Sunday, May 31, 2015

Memorial Day, May 25, 2015--Annis-Little Butte Cemetery, Annis, Idaho

Memorial Day, May 25, 2015--Annis-Little Butte Cemetery
Darrel L. Hammon

Memorial Day 2015 was again one of those days we spent in the cemeteries of eastern Idaho, particularly the Annis-Little Butte Cemetery, near Menan, Idaho, where I was raised. Both Joanne's parents and my parents are buried there along with my little brother Heber and my niece Alisha. Plus, Joanne's grandparents, uncles, and cousins are buried there as well.

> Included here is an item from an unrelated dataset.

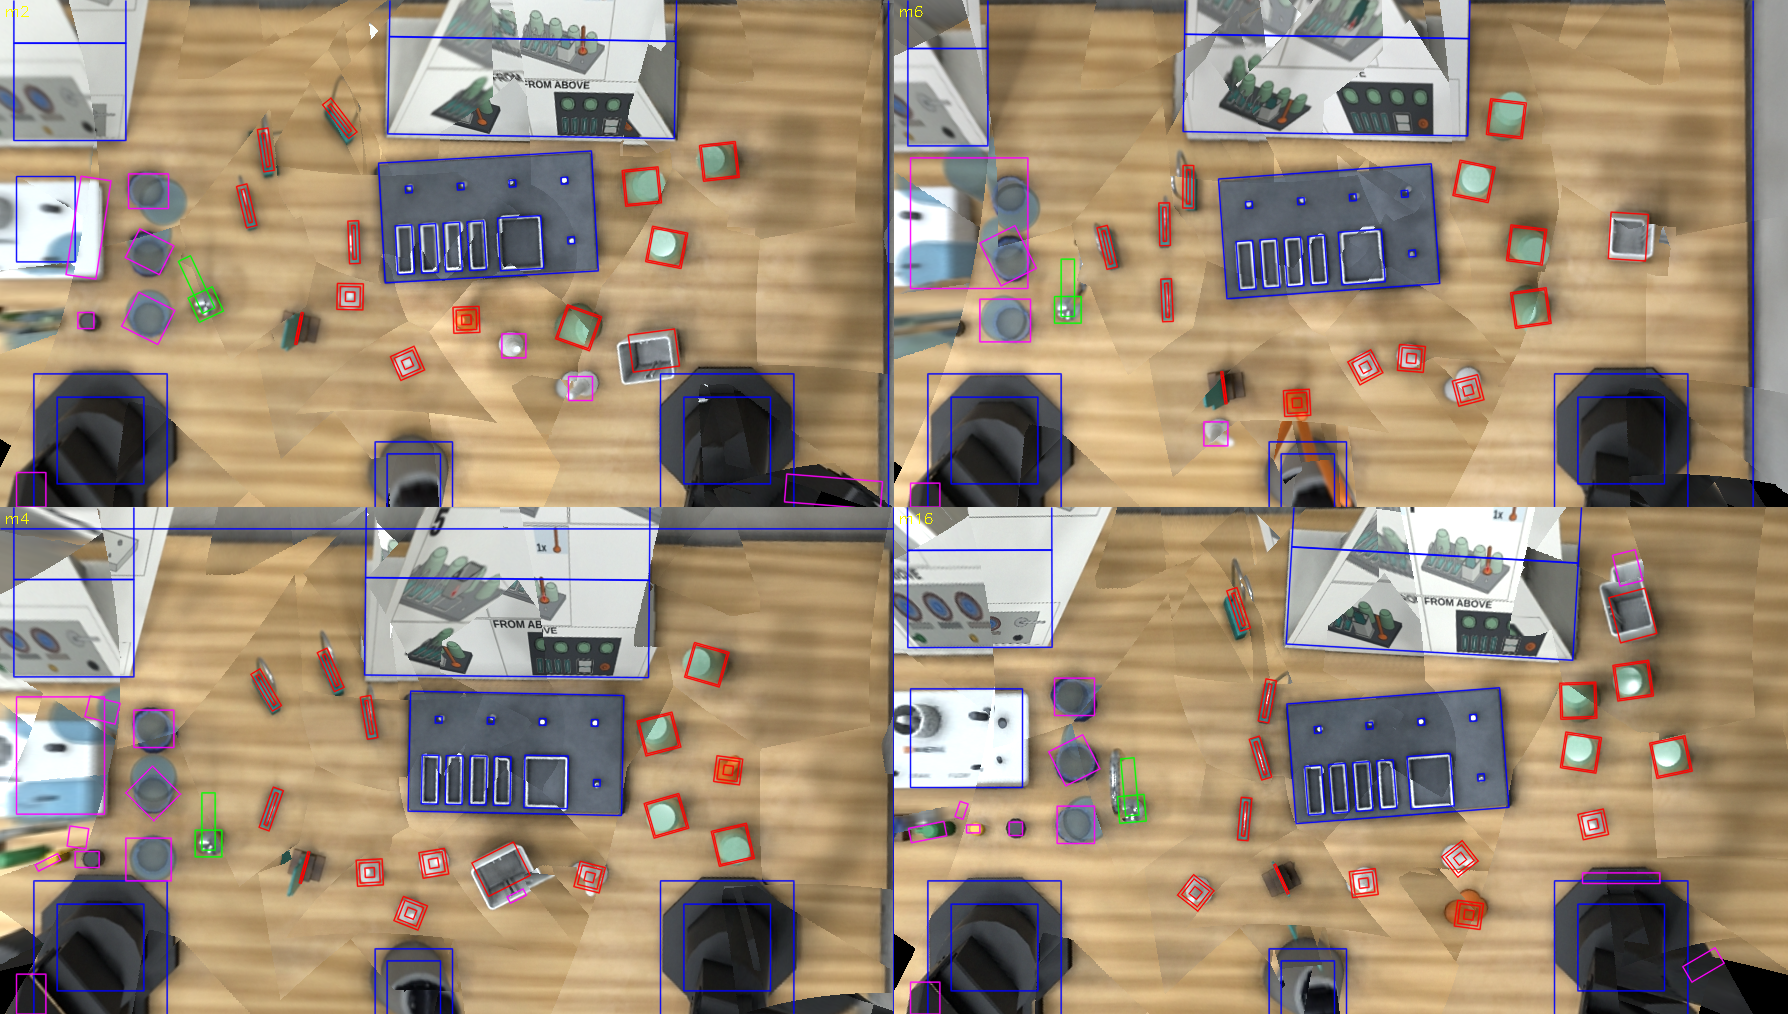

Joanne and her sister Lou Jean
This year Memorial Day could be considered one of those "hit and run" kind of days. Joanne and I along with her sister Lou Jean and husband Lonnie trundled up to Annis for the day, leaving pretty early in the a.m. to visit a couple of cemeteries. One of the most beautiful cemeteries is the Annis-Little Butte, located in Annis, Idaho. Many people were there, placing flowers on graves, visiting with and meeting relatives and friends they hadn't seen in years, and reliving old stories and earlier lives. These stories probably ought to be written down if they haven't already.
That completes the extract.